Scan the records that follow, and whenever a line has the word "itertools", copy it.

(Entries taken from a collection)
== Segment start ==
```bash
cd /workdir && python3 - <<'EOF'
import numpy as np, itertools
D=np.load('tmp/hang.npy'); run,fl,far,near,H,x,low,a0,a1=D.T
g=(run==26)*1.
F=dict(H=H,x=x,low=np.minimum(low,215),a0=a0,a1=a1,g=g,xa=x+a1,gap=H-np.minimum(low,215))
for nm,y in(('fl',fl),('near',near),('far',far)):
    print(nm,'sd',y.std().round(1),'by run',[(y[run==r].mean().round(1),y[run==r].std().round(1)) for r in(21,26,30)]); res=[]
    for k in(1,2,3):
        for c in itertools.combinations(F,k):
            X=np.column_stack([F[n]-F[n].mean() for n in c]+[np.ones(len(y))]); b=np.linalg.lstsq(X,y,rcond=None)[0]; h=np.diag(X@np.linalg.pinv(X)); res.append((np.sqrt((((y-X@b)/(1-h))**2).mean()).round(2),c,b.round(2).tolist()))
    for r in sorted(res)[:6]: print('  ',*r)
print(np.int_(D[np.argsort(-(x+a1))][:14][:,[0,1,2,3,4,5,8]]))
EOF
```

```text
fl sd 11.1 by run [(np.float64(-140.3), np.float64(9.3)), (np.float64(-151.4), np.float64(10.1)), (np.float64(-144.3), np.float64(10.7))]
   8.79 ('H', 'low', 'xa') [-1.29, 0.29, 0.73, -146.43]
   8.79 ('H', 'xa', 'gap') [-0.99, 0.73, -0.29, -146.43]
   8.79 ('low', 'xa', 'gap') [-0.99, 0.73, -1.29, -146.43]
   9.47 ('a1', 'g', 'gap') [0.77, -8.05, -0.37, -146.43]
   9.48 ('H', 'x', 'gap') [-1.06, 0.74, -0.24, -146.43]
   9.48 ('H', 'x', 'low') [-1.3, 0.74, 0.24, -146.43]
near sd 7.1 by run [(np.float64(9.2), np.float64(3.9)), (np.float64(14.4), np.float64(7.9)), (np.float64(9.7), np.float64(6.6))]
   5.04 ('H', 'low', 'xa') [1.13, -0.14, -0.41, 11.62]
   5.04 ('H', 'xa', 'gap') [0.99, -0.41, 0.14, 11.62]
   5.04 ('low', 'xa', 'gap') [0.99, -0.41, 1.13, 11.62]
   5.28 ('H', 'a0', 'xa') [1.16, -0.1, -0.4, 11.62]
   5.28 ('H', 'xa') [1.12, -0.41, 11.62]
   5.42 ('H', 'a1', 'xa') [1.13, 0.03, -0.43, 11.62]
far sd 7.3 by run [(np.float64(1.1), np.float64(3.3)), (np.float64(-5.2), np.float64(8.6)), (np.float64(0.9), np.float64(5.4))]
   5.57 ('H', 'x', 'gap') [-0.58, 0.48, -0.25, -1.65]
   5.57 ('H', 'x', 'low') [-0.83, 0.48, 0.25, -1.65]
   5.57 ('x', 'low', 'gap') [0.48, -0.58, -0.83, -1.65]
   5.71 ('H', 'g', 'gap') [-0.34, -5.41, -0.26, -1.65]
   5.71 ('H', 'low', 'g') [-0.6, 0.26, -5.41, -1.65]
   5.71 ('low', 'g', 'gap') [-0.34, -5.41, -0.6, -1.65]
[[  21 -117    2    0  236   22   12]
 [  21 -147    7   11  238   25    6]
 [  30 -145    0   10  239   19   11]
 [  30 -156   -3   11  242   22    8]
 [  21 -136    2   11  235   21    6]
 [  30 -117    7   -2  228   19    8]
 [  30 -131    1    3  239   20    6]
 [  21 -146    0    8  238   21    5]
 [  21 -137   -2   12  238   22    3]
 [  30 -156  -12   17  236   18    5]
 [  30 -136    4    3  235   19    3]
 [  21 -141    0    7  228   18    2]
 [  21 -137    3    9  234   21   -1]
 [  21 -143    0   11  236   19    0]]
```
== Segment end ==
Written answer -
import numpy as np, itertools
        for c in itertools.combinations(F,k):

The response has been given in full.